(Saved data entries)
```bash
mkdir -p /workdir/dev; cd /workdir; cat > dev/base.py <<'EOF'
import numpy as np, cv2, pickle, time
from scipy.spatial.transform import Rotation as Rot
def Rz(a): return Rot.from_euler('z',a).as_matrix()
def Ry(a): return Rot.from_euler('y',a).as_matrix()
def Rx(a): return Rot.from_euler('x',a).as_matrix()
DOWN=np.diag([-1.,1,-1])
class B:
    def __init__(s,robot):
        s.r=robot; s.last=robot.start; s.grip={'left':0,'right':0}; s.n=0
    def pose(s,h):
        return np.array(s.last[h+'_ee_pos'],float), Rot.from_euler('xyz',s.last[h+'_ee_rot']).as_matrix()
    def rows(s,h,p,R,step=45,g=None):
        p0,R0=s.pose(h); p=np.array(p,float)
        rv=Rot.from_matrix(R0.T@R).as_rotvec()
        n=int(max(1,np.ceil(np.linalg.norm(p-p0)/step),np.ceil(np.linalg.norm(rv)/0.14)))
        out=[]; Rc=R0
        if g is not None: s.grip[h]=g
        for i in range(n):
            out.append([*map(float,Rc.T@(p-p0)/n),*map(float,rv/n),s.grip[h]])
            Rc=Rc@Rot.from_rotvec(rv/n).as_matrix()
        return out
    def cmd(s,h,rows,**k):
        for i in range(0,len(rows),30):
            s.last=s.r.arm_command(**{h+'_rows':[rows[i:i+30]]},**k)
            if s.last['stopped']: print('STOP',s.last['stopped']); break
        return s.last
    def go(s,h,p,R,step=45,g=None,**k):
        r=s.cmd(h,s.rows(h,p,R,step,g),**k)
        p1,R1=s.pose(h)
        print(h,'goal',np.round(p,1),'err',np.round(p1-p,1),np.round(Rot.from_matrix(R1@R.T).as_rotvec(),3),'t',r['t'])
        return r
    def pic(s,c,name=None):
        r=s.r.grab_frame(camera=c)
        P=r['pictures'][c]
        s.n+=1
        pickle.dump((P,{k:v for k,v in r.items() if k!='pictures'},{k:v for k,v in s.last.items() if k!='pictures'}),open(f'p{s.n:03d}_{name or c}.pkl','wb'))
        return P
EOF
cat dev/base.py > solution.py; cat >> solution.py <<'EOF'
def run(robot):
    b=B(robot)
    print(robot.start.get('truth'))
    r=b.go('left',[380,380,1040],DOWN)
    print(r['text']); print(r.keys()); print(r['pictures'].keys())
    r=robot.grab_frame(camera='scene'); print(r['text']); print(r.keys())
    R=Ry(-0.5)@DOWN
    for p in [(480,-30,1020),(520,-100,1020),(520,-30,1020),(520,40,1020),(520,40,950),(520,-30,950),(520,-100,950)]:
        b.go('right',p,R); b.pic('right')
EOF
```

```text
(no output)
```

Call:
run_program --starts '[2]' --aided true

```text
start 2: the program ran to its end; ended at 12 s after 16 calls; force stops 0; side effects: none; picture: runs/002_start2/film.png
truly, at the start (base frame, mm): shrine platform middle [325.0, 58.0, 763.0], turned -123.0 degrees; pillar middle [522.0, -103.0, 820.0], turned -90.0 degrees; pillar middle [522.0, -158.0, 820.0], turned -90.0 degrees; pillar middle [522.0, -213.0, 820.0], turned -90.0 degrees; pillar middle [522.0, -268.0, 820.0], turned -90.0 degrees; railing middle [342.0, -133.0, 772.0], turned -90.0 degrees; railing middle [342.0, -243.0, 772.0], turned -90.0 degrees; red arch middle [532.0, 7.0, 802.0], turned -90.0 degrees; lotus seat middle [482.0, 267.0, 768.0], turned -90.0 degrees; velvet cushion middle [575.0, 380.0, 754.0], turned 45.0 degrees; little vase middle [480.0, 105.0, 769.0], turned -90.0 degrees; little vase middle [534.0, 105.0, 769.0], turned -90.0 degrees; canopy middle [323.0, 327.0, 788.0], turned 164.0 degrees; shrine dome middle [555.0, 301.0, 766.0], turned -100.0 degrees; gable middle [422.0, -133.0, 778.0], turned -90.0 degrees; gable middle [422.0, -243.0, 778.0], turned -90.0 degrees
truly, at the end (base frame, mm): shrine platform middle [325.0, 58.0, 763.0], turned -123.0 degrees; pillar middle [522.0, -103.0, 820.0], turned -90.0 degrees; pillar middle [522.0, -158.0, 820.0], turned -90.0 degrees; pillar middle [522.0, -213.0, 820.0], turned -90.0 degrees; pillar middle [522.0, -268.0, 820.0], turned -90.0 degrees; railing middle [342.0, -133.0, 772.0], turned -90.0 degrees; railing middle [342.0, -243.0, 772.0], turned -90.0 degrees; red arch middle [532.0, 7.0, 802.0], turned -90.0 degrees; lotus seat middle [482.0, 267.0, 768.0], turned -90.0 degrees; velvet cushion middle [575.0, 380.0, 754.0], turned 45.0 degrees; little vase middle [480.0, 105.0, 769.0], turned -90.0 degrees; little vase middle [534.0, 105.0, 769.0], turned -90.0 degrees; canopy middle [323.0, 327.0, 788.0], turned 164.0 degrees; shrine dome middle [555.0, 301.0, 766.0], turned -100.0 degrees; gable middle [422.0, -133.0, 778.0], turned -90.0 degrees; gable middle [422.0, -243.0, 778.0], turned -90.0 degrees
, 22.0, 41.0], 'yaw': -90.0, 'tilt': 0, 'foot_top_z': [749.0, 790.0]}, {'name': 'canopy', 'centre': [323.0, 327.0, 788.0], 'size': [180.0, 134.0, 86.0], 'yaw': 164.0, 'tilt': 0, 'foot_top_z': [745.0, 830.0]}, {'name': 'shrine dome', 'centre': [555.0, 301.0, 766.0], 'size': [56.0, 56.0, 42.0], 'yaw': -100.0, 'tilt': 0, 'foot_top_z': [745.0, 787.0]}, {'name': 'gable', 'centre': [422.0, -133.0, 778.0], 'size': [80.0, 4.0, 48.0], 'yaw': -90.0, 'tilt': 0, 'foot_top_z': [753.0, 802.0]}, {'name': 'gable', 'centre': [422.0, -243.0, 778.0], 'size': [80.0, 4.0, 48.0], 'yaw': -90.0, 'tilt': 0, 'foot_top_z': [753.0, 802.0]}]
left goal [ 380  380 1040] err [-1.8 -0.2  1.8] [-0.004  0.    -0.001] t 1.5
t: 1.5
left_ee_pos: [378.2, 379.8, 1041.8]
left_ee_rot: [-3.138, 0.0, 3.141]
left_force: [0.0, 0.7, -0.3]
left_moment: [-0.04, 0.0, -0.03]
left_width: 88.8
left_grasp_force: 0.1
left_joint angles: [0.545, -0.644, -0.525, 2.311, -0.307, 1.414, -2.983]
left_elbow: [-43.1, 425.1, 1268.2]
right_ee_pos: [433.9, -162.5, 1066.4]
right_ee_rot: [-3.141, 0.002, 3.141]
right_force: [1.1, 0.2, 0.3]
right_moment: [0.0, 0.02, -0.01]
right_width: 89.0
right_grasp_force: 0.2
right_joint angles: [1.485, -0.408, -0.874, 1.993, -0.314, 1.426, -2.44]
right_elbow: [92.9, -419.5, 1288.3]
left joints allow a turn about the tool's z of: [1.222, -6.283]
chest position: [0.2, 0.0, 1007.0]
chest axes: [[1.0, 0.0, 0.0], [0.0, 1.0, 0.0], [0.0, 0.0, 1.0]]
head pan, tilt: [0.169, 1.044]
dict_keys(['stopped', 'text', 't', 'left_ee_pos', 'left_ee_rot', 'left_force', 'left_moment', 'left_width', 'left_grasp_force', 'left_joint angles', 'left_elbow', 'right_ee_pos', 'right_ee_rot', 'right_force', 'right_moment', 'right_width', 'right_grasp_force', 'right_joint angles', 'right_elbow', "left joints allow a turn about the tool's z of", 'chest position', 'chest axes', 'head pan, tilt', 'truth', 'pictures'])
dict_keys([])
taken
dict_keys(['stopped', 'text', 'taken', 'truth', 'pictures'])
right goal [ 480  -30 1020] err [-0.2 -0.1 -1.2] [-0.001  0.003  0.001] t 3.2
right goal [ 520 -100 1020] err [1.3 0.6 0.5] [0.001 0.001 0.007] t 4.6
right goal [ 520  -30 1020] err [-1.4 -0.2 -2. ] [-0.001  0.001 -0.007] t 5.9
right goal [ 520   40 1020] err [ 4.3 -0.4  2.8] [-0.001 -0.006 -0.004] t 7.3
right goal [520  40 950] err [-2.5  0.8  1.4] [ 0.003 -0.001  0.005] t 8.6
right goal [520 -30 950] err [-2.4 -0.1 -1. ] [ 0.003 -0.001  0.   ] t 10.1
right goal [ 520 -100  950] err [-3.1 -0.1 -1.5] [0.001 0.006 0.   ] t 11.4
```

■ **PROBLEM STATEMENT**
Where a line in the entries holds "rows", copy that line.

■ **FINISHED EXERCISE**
    def rows(s,h,p,R,step=45,g=None):
    def cmd(s,h,rows,**k):
        for i in range(0,len(rows),30):
            s.last=s.r.arm_command(**{h+'_rows':[rows[i:i+30]]},**k)
        r=s.cmd(h,s.rows(h,p,R,step,g),**k)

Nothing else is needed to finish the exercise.